Genotoxicity biomarkers ex vivo et in vivo. – GENOTOXTRACK

Genotoxic substances induce DNA damage. DNA double-dtrand breaks (DSBs) are considered the most lethal form of DNA damage as they can result in cell death and, if misrepaired, they have the potential to result in chromosomal translocations and genomic instability.
The H2AX protein phosphorylation at its C-terminal part, gH2AX, is a sensitive and a quantitative way to study DSB and to measure the DNA repair. However, the detection of gH2AX depends on antibodies used on fixed cells. Here, we propose to develop biomarkers to detect and follow DNA damage and their repair mechanisms ex vivo, within living cells, and in alternative animal models.
As a proof-of concept, nanobodies directed against gH2AX will be developed but we will also develop other DSBs and/or repair biomarkers. In addition to the conventional antibodies, llamas produce antibodies only composed of heavy chains and their antigen-binding site is formed by a single domain (VHH or nanobody). After immunization, a llama VHH library will be made and screened by phage display. Nanobodies binding to the gH2AX target will be isolated and their sequence subcloned in fusion with a fluorescent tag in a mammalian vector. Each fluobody will be tested in human cells and different parameters will be assayed (foci formation, signal amplification/disappearance, fluorescent background) to validate the biomarkers.

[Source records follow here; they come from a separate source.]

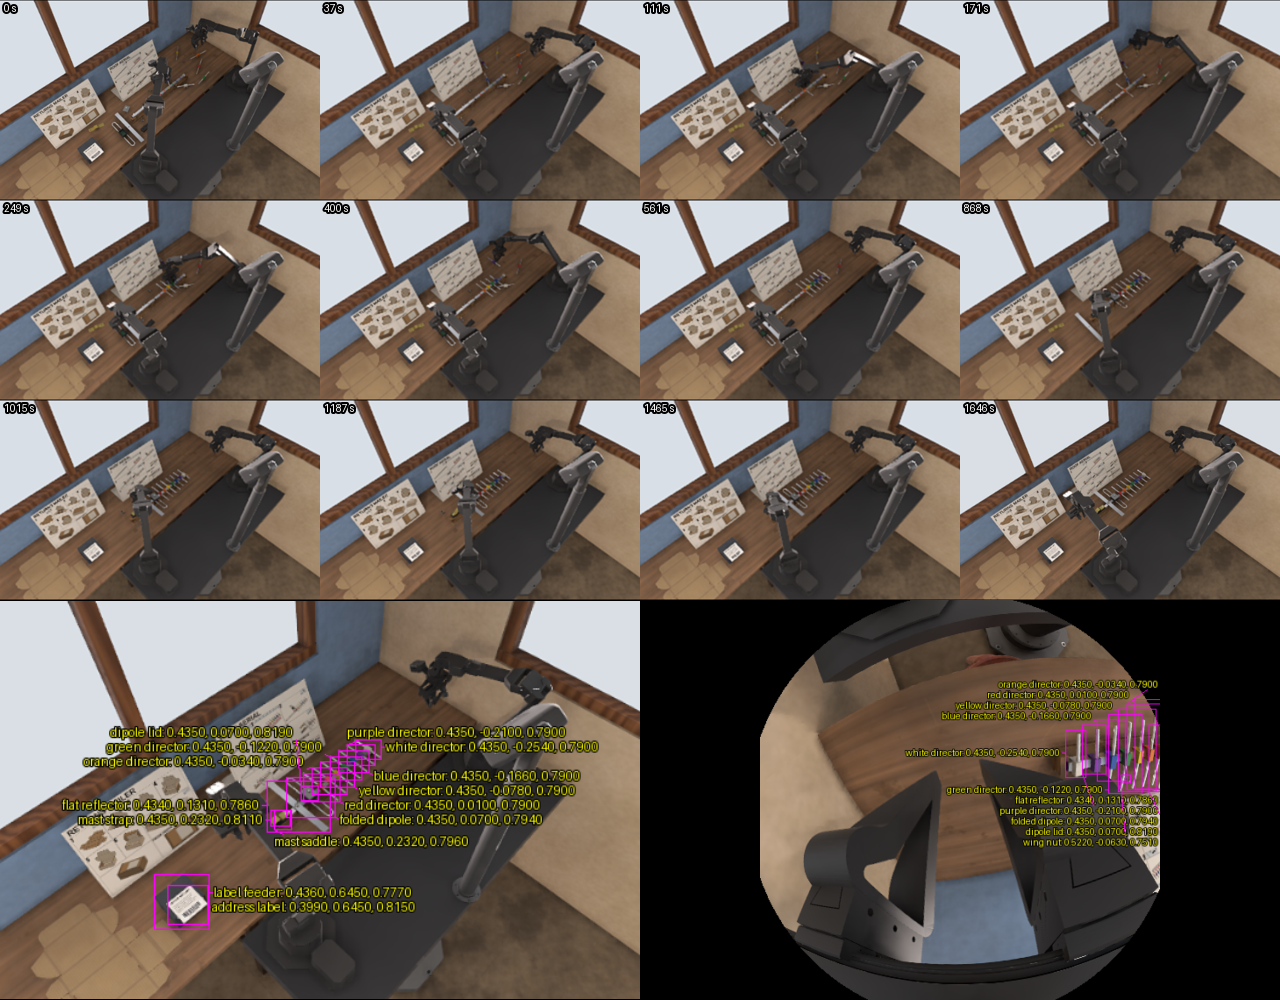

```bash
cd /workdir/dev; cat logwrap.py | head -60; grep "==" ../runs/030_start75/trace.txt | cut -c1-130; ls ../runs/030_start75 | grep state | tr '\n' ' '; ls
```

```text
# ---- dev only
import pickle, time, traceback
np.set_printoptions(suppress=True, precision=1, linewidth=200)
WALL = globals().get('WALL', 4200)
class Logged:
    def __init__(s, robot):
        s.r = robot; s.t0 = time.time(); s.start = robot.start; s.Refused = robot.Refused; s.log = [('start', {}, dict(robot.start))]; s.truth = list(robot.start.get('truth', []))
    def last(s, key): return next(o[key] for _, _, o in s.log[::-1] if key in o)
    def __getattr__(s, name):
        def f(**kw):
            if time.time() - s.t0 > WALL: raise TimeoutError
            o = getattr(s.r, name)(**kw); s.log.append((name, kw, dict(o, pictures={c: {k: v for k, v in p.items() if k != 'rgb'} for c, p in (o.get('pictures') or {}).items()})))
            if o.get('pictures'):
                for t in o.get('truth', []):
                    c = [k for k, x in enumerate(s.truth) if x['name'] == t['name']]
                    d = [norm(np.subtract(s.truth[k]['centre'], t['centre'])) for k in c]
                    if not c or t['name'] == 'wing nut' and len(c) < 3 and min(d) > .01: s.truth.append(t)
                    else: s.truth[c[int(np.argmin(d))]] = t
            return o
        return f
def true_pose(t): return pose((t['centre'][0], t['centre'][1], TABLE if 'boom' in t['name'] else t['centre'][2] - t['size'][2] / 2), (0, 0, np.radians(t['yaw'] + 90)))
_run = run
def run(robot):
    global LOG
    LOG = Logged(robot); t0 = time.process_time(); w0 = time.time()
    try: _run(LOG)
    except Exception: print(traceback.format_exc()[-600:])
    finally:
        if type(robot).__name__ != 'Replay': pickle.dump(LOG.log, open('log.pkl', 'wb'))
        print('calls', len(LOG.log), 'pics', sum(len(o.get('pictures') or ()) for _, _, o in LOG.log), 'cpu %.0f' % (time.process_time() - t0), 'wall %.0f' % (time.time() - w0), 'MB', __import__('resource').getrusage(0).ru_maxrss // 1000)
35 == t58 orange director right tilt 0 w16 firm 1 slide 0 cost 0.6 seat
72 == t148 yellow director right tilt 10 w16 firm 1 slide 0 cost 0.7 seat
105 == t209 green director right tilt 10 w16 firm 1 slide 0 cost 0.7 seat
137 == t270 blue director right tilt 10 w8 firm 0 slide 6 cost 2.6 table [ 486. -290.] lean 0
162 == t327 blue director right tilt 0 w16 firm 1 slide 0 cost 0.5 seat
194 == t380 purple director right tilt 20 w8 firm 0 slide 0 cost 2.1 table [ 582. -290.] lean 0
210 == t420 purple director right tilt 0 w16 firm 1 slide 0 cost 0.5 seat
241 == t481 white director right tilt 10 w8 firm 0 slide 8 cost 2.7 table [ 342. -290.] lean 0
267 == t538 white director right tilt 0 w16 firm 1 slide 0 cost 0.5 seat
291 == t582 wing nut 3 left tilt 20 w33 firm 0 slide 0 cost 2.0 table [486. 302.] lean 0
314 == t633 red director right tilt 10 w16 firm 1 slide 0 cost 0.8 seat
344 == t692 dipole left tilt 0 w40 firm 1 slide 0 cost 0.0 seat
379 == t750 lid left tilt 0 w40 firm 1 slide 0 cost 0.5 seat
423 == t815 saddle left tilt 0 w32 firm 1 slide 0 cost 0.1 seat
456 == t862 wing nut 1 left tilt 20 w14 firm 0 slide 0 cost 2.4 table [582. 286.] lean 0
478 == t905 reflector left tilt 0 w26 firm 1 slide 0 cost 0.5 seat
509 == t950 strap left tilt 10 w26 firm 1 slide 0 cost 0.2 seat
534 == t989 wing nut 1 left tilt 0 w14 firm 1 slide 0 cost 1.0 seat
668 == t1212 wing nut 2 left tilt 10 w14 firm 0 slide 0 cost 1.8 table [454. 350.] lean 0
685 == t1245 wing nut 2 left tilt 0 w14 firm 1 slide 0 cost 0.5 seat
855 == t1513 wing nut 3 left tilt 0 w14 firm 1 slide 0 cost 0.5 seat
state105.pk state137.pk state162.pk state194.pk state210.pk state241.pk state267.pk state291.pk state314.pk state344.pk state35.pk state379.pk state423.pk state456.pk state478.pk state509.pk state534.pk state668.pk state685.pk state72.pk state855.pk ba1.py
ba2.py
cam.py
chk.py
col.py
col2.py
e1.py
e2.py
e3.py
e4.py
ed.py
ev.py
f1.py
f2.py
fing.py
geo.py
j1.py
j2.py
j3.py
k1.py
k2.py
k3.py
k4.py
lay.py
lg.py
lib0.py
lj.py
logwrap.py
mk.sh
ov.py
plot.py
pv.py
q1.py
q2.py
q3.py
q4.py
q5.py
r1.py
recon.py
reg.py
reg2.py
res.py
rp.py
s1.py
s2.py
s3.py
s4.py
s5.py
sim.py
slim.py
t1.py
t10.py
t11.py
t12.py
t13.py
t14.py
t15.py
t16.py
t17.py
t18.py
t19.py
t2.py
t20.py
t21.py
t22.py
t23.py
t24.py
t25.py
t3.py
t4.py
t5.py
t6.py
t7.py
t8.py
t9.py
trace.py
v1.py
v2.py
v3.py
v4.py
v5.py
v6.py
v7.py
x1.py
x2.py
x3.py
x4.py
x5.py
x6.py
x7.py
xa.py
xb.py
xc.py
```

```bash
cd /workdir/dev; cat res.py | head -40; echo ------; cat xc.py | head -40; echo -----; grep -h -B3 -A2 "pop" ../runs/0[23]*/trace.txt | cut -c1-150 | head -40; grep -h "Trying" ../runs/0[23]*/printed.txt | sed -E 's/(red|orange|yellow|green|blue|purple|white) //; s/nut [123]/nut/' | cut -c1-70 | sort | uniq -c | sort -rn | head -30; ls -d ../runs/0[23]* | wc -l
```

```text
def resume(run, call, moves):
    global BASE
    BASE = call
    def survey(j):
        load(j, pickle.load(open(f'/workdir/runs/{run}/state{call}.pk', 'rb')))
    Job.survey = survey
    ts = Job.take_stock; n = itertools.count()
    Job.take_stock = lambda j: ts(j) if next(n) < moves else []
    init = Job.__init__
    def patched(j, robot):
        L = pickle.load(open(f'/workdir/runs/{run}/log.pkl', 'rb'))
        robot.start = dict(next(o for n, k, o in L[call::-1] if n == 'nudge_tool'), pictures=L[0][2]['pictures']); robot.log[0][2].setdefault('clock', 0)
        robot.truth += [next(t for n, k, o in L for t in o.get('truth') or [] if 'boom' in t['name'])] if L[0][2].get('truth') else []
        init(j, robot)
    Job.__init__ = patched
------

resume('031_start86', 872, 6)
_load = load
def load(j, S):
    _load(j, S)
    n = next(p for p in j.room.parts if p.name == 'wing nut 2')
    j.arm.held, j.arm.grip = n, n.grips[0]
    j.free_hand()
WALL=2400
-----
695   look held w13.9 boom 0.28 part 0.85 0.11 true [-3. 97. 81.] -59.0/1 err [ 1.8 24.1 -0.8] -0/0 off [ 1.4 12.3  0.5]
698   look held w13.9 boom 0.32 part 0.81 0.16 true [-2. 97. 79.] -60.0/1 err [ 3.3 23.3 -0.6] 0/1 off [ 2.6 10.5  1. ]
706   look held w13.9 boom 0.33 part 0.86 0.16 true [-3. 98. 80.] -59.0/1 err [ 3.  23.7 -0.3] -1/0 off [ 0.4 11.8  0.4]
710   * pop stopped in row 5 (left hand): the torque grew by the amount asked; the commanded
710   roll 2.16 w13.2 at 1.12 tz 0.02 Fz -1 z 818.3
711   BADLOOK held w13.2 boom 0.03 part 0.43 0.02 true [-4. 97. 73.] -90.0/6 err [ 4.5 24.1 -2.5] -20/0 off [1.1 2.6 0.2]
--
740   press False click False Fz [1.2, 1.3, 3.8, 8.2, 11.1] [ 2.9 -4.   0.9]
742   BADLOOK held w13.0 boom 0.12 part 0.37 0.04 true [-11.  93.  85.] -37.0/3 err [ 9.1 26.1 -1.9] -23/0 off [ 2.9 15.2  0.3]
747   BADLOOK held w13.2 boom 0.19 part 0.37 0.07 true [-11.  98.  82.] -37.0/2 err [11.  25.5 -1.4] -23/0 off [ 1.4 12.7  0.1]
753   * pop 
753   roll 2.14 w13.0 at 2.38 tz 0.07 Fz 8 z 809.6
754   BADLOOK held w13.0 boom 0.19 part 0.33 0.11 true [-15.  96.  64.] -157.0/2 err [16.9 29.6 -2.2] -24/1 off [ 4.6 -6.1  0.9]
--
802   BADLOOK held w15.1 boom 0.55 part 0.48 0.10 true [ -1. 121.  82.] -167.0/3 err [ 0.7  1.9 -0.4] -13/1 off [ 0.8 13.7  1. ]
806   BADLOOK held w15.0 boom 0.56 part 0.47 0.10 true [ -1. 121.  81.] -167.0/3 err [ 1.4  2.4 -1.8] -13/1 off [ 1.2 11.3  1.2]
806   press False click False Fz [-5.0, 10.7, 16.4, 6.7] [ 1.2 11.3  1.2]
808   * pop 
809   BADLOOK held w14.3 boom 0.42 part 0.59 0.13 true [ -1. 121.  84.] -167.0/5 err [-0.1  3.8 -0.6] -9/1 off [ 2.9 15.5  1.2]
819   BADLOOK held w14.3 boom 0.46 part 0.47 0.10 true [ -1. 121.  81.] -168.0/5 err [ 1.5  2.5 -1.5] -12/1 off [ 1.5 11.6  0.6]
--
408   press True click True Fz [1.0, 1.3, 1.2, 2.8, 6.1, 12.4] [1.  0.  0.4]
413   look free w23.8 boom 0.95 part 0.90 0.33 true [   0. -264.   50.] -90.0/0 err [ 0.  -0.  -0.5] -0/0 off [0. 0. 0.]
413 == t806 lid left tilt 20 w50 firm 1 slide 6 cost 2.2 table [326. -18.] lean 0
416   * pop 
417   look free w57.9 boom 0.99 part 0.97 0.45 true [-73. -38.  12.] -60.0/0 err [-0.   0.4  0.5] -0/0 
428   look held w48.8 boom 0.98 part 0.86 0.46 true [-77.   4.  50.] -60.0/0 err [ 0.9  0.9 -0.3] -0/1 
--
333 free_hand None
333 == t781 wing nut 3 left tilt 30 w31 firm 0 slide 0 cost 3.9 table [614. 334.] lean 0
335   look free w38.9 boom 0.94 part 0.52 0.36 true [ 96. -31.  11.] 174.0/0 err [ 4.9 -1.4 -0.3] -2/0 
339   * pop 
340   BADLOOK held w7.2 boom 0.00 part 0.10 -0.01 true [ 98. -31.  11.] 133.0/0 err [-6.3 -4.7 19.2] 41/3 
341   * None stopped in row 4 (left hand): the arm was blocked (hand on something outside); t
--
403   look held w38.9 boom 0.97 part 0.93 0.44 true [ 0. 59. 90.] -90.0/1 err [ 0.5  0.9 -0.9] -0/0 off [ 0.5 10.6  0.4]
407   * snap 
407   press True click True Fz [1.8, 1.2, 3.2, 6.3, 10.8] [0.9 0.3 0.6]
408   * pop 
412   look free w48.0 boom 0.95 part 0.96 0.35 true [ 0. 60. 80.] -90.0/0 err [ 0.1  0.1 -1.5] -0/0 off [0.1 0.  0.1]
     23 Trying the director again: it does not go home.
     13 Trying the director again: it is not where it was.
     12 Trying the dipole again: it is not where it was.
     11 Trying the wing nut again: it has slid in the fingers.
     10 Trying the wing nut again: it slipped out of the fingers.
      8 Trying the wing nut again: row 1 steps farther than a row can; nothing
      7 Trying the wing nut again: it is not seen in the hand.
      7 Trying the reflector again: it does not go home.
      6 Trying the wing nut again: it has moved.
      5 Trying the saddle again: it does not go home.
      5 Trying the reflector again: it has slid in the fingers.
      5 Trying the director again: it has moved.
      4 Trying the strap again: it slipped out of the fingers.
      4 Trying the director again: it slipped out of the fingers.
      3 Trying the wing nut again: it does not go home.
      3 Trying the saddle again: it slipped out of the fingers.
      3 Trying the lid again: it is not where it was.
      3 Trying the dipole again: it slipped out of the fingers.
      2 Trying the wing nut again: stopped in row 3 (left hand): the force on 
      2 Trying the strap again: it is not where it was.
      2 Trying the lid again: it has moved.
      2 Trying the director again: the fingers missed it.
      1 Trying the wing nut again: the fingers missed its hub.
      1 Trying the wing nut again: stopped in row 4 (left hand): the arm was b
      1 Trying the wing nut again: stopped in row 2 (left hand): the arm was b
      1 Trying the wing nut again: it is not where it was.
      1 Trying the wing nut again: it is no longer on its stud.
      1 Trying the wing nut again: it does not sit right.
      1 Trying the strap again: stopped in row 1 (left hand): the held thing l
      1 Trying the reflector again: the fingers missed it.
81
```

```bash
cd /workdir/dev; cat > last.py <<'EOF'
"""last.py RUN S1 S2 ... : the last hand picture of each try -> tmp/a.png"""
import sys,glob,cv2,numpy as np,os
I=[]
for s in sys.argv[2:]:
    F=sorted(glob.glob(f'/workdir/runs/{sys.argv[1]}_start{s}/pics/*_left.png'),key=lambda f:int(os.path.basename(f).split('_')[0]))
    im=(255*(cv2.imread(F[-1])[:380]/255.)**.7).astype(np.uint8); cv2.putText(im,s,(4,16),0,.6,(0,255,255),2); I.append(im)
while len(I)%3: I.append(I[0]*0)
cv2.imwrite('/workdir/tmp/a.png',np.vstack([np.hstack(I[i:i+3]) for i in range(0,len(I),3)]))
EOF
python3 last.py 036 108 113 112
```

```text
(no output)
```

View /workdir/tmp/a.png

At this step of the program, we will develop the FRET technology to enhance the signal and follow, at the same time, two markers. Particularly, new markers of repair or apoptosis, on H2AX histone, have been recently described in human cells. We will test different markers association to differenciate specifically among these processes and to follow the cell output of a genotoxic exposure. Biomarkers allowing to follow, real-time, the occurrence of DSB and to determine genotoxicity in vivo, will be patented.
A direct application of our tools will be to study genotoxins, produced by E. coli bacteria -pathogenic or not. Genotoxins induce cell cycle defect and DSBs in host cells. We will study the mechanisms leading to DSBs in order to define new targets for biomarkers and we will use our tools to screen bacteria strains and assay their potential genotoxicity. We will particularly focus on intra-S checkpoint as it bridges together replication, repair and cell cycle in a coordinated network. We will also particularly study which repair mechanism is set up in different context (toxic dose, time exposure, mutations/knocked-down) as a deregulation of these processes may lead to genomic instability.
Finally, we plan to transfert our tools in alternative animal models -zebrafish or nematod- to track genotoxic pollutants in rivers and/or soils.
Overall, this project will help to develop exclusive tools to determine the toxicity of known or new substances, and to follow genotoxic stress ex vivo or in vivo. It will help to analyse the cell output after a genotoxic exposure and o predict processes leading to genetic instability.
In conclusion, our tools will help to gain insights on these mechanisms and be used in the prevention and/or diagnosis of exposure to genotoxic, improving environmental protection and human health.